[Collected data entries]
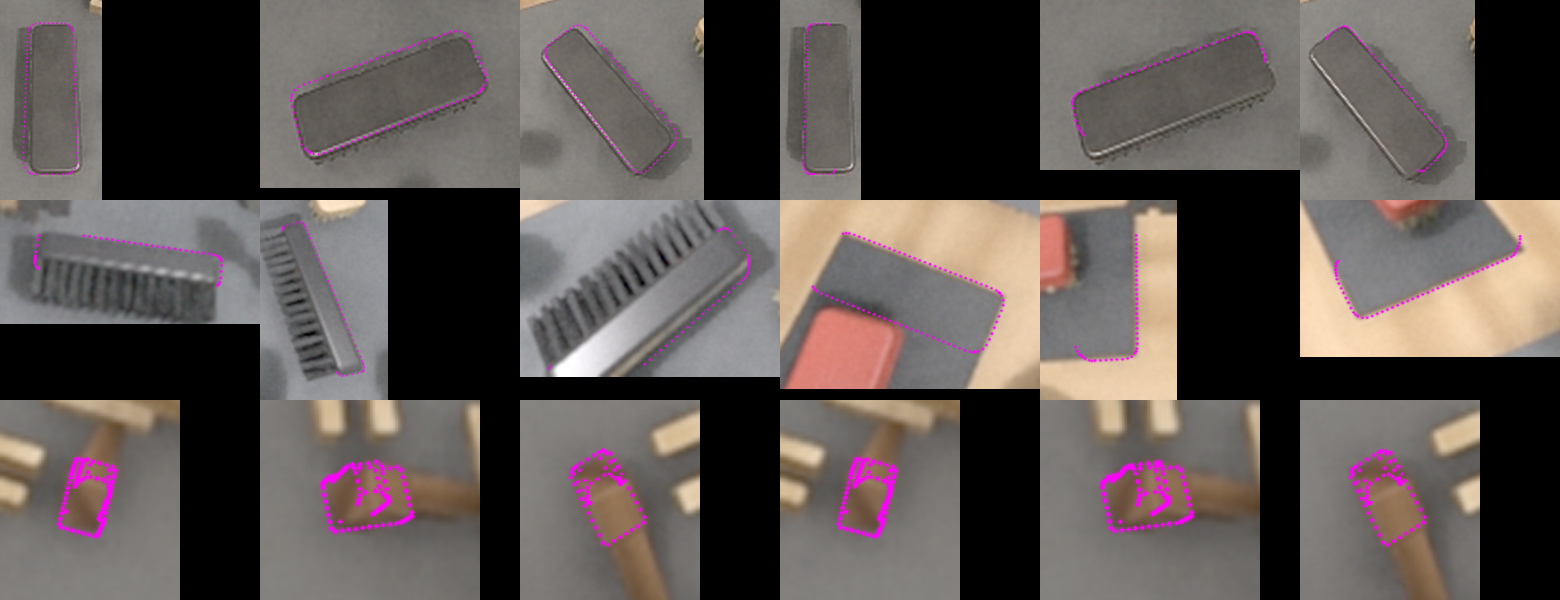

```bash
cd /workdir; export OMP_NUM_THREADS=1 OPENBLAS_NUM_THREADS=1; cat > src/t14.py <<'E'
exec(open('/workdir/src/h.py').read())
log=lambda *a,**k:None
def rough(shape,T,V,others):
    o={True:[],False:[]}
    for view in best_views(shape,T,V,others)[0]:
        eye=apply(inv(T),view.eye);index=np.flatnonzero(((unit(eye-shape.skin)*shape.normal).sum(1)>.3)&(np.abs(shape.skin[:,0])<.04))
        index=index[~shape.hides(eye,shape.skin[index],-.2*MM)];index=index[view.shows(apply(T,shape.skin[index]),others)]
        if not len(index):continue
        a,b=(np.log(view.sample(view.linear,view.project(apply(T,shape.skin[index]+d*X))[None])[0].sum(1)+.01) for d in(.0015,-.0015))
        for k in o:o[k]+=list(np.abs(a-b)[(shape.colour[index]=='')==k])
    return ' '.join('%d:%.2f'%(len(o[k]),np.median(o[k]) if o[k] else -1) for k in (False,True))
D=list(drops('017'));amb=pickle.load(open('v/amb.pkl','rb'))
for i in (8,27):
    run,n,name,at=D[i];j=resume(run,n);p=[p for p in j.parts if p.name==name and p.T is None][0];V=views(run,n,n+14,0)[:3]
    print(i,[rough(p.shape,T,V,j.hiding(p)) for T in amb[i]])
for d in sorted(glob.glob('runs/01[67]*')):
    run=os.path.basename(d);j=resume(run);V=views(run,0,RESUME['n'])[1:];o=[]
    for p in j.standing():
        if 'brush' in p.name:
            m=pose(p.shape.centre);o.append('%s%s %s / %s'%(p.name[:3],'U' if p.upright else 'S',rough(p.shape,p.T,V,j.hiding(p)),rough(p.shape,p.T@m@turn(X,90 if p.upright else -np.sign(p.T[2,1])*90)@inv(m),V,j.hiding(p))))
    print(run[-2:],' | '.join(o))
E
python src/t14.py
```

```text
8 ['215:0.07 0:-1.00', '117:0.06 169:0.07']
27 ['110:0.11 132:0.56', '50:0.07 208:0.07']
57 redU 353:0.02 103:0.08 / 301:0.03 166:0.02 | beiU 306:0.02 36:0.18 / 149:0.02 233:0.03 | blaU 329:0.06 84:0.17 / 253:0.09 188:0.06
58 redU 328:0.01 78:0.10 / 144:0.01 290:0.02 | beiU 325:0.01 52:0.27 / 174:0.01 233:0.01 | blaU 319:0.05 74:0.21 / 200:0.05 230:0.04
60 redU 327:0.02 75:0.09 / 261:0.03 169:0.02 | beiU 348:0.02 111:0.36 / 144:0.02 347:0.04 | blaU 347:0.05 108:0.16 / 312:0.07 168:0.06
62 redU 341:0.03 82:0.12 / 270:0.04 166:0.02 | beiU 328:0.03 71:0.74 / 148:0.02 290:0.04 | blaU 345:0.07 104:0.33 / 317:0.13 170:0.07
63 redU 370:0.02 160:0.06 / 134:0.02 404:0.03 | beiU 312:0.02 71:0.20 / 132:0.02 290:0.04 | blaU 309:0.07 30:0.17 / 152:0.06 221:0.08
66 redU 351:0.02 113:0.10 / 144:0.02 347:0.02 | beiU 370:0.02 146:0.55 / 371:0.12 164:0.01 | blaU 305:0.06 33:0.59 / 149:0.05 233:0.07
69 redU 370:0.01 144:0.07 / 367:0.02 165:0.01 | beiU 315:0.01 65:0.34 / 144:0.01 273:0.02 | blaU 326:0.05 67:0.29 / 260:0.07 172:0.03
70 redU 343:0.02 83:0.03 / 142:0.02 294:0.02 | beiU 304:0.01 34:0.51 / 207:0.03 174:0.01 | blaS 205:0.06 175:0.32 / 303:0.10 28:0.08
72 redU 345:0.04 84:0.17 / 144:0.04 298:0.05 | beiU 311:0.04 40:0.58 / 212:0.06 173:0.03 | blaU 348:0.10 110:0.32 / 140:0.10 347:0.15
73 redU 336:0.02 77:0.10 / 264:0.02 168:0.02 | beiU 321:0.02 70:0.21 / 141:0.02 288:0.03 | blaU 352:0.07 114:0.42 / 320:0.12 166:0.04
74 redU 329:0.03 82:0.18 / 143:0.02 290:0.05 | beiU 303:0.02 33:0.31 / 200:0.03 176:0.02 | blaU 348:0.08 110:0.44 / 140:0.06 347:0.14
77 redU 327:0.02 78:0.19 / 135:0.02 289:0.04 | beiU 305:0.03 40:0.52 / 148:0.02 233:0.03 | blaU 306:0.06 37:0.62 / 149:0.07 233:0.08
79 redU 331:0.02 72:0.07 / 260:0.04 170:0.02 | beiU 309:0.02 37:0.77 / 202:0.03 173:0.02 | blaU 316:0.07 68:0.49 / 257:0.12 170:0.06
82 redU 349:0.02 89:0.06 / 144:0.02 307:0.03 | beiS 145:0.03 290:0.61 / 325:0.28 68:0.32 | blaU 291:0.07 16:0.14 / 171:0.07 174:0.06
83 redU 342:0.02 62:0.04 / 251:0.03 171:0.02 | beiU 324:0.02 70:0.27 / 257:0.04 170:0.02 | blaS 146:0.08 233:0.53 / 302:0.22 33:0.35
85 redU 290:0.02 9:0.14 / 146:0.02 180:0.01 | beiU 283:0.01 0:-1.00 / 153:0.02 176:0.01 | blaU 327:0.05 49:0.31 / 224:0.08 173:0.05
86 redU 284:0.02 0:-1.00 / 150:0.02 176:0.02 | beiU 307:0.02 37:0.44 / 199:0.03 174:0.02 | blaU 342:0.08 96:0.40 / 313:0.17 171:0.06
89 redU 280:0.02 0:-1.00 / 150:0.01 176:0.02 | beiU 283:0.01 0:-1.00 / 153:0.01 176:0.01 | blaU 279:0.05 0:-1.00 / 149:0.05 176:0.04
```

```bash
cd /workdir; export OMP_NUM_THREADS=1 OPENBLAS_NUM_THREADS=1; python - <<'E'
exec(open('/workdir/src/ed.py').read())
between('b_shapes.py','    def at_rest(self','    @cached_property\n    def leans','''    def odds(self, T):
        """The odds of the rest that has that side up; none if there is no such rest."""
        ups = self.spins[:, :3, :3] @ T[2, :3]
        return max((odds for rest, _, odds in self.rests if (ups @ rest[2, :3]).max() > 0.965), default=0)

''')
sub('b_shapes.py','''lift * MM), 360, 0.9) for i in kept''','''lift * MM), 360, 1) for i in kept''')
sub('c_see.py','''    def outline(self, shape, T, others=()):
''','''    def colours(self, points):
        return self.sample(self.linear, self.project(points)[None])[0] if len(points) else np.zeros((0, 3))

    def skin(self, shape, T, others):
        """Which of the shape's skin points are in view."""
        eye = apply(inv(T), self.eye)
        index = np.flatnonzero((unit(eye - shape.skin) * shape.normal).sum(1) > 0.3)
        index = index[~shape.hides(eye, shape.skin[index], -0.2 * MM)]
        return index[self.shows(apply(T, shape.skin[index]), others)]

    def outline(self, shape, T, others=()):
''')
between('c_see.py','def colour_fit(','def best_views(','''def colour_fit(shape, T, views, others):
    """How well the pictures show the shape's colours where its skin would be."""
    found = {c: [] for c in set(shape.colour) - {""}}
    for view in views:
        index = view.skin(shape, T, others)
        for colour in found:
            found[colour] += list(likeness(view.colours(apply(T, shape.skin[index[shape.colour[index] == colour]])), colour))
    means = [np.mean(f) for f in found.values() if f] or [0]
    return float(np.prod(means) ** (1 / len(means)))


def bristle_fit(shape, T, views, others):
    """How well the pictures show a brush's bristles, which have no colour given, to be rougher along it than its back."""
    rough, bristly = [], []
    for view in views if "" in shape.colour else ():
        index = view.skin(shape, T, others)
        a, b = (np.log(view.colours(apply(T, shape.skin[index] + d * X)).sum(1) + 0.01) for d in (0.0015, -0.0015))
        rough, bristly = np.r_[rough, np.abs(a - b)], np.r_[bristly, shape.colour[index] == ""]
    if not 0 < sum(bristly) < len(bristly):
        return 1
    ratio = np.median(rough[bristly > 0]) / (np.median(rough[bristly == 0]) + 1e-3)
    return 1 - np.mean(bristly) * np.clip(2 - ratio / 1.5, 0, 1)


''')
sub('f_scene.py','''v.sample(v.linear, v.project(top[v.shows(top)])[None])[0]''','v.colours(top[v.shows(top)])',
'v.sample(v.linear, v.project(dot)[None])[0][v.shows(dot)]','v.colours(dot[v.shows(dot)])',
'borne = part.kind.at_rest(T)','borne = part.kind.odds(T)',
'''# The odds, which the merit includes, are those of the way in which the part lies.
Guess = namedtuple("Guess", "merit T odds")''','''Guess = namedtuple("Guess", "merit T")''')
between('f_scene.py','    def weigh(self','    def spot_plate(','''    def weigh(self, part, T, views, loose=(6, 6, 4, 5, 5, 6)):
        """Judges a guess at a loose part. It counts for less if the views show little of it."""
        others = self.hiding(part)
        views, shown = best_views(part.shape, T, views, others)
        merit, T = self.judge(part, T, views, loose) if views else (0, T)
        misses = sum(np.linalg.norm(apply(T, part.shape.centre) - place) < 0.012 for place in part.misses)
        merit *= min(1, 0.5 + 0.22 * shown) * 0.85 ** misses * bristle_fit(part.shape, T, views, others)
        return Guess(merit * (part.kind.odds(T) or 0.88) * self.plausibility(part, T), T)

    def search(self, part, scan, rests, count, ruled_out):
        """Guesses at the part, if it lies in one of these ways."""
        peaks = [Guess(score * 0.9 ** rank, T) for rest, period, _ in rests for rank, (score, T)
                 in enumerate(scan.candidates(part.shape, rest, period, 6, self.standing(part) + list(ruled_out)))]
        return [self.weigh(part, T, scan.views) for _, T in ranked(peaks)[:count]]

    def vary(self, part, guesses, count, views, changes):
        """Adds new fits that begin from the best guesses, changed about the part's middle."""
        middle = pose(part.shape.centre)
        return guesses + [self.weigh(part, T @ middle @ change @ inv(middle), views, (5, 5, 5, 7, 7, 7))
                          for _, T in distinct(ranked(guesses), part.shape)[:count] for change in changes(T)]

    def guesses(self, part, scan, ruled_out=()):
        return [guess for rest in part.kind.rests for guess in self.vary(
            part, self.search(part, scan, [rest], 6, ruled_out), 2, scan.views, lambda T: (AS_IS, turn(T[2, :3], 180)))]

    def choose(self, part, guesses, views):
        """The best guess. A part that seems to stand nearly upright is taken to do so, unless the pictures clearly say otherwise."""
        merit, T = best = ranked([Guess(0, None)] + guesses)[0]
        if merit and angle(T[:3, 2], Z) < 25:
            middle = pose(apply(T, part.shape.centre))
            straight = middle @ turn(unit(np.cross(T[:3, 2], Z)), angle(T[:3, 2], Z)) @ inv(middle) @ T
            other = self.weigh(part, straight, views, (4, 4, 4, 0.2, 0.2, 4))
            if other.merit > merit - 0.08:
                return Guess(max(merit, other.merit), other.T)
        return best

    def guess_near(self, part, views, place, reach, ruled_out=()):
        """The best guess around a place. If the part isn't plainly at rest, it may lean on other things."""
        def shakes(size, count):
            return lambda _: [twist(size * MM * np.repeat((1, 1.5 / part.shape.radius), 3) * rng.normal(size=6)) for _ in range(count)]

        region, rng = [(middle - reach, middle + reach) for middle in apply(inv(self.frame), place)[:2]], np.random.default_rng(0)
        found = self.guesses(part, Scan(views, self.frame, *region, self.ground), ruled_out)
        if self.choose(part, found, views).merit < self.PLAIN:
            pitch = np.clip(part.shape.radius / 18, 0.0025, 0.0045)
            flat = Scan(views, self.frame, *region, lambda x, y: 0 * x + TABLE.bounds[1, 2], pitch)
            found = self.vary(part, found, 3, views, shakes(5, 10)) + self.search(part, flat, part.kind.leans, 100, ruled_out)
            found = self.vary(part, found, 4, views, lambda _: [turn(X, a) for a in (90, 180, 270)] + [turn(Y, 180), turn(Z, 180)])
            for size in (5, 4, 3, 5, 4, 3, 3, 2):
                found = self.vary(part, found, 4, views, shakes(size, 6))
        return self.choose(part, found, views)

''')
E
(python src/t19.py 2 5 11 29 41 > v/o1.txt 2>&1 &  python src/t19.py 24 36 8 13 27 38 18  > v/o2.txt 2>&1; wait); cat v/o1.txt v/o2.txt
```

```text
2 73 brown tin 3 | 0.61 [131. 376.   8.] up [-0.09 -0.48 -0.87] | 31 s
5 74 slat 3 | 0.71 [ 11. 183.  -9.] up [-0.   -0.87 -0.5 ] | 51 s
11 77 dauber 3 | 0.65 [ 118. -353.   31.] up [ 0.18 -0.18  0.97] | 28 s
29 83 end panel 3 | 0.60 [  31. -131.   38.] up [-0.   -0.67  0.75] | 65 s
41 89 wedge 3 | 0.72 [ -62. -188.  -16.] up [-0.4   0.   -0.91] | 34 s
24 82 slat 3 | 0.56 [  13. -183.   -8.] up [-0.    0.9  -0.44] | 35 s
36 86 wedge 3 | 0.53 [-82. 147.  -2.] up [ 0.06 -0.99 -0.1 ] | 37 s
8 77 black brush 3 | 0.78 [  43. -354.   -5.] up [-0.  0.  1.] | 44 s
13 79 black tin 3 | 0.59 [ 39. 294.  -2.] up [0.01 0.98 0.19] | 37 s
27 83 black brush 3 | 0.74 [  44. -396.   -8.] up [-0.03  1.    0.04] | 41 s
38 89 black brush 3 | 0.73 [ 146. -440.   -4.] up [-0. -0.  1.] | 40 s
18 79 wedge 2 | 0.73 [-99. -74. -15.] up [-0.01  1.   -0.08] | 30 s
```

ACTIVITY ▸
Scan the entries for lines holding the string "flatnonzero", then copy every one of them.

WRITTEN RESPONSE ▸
        eye=apply(inv(T),view.eye);index=np.flatnonzero(((unit(eye-shape.skin)*shape.normal).sum(1)>.3)&(np.abs(shape.skin[:,0])<.04))
        index = np.flatnonzero((unit(eye - shape.skin) * shape.normal).sum(1) > 0.3)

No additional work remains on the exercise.